Is China’s recovery for real?
Chinese stocks have been wildly volatile as investors ask whether China's economy is really recovering. Scott Tong explores the question from different angles and highlights some positive data.
TEXT OF STORY
Bill Radke: Chinese stocks have been wildly volatile as people ask themselves: Is China’s recovery for real? So we put that question to our Asia correspondent Scott Tong in Shanghai.
Scott Tong: If you buy the latest data, the answer is yes. Chinese banks lent out more money than expected in July. And in August, factories registered the most activity in 15 months.

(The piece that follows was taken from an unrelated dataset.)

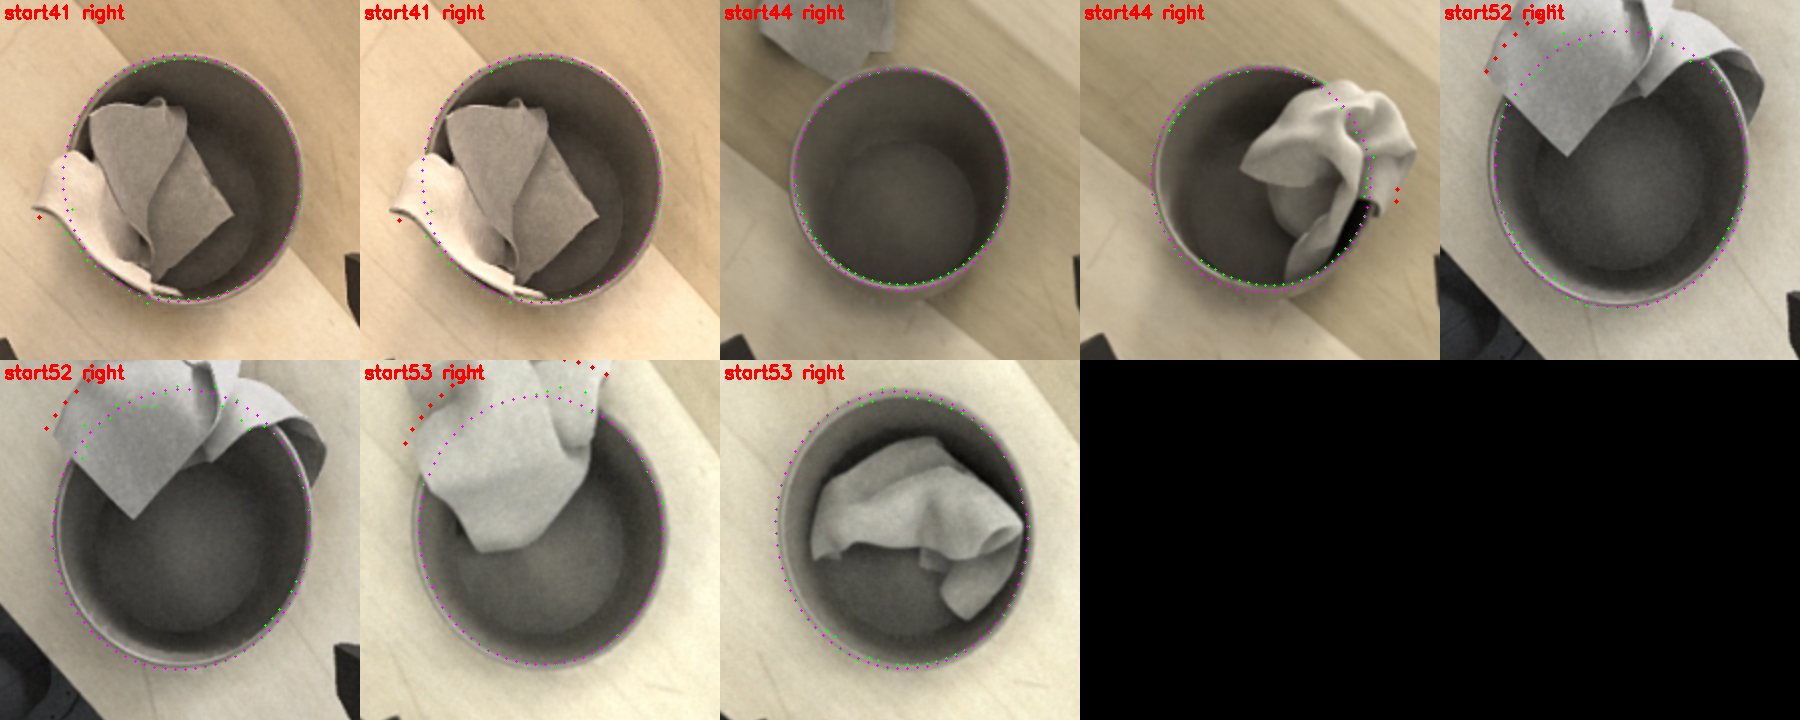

That’s good for China, but also global suppliers of iron ore to make steel. And coal to power those factories. That’s how traders see it.
David Cohen is with Action Economics in Singapore:
David Cohen: Commodity markets do react to news out of China as never before. And they are the largest purchaser of certain kinds of metals.
And yet, investors can get too China happy, thinks Australian currency trader Sean Callow at Westpac Bank. Monday, for instance, Shanghai stocks fell nearly 7 percent for domestic reasons that may not impact the rest of the world. Still, most of the world followed Shanghai down.
Sean Callow: There’s a notion that if the stock market sells off then that must mean the locals know something that we don’t. And therefore the safest thing might be to count on a gloomier outlook.
Even as most economists forecast a sunnier outlook for China.
In Shanghai I’m Scott Tong for Marketplace.